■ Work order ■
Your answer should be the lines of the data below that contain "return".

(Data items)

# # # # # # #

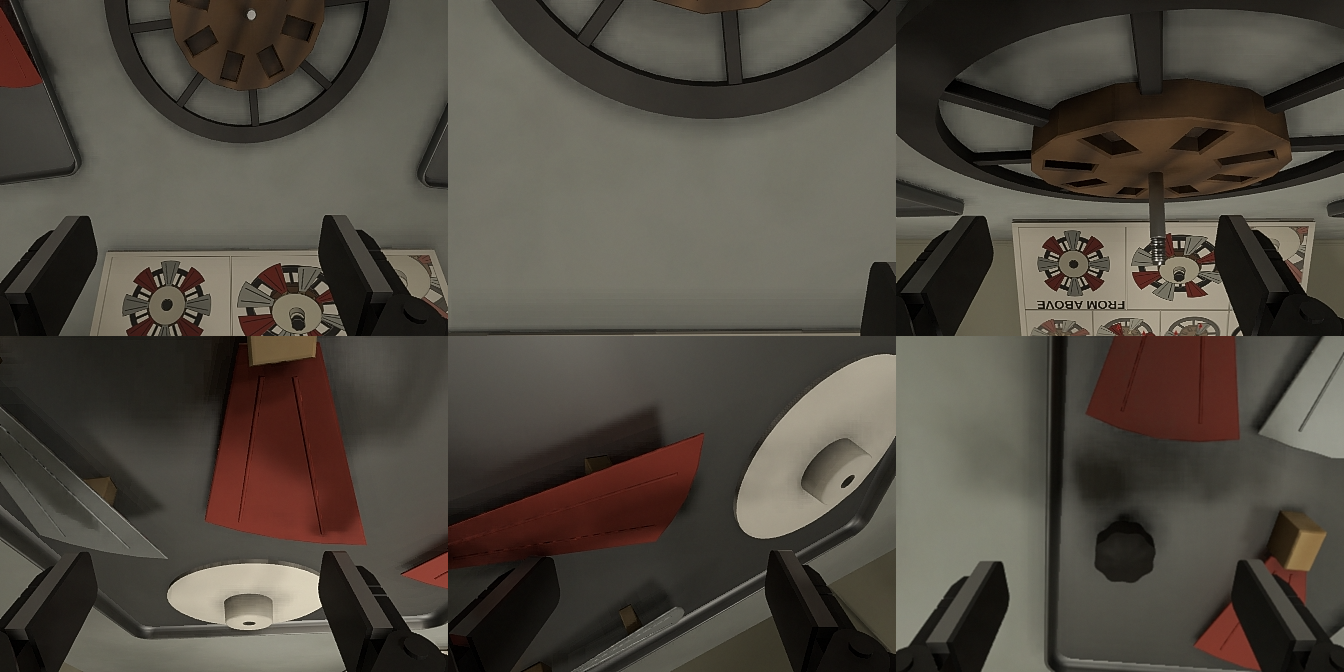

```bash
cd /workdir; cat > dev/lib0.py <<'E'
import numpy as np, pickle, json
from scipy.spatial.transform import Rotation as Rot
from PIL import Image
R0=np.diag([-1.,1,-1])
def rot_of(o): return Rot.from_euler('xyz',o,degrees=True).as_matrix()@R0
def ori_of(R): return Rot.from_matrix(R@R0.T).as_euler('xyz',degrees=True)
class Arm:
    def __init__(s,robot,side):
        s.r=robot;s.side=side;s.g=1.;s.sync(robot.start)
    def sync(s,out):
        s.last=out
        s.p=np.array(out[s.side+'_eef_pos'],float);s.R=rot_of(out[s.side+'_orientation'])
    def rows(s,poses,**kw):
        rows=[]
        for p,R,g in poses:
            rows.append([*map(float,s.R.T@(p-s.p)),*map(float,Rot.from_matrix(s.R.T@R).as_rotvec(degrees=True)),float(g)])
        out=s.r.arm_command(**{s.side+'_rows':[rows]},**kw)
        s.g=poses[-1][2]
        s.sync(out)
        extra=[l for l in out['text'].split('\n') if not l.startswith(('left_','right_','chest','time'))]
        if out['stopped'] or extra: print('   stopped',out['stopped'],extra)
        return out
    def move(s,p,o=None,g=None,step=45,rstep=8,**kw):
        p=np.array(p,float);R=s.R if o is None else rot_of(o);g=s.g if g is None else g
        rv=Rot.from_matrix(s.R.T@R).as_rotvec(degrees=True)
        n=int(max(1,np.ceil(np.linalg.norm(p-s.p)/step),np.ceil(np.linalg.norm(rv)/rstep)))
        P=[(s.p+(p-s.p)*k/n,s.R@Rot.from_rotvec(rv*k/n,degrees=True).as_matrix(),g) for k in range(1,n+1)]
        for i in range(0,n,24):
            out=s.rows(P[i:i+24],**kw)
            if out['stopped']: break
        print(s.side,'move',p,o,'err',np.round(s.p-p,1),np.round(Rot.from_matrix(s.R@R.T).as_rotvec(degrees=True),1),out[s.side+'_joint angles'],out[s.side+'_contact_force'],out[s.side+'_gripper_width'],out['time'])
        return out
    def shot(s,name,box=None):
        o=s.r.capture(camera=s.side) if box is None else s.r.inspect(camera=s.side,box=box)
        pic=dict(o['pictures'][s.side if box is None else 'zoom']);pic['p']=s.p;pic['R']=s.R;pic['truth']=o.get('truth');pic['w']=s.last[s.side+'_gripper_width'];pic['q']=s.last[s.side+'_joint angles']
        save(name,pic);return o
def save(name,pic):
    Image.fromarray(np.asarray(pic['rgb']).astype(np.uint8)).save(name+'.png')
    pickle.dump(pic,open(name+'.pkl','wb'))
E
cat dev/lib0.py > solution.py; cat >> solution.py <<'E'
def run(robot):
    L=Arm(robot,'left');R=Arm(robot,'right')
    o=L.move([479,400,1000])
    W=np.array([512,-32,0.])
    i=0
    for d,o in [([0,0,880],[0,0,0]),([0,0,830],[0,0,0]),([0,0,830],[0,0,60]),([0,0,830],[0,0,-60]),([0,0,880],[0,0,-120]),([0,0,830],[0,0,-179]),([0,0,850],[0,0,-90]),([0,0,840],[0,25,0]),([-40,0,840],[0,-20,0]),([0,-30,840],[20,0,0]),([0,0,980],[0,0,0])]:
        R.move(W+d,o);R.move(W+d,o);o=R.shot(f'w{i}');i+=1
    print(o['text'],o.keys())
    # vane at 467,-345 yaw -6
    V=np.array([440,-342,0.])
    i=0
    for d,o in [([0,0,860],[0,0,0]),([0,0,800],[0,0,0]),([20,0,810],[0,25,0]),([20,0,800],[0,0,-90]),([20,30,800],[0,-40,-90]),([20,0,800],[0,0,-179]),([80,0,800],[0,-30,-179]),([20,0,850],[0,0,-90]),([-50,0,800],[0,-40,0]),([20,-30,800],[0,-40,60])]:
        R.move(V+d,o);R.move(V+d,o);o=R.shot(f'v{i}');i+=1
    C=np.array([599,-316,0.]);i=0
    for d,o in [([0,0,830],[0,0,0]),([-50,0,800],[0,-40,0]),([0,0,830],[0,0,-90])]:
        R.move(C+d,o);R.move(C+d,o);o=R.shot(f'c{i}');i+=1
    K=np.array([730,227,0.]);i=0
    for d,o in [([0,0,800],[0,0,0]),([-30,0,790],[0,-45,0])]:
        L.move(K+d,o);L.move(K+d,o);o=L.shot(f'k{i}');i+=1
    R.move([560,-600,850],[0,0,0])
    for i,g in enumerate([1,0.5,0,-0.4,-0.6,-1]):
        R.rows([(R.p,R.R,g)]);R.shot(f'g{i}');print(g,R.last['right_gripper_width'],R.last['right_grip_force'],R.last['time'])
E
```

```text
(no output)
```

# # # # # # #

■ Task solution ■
def rot_of(o): return Rot.from_euler('xyz',o,degrees=True).as_matrix()@R0
def ori_of(R): return Rot.from_matrix(R@R0.T).as_euler('xyz',degrees=True)
        return out
        return out
        save(name,pic);return o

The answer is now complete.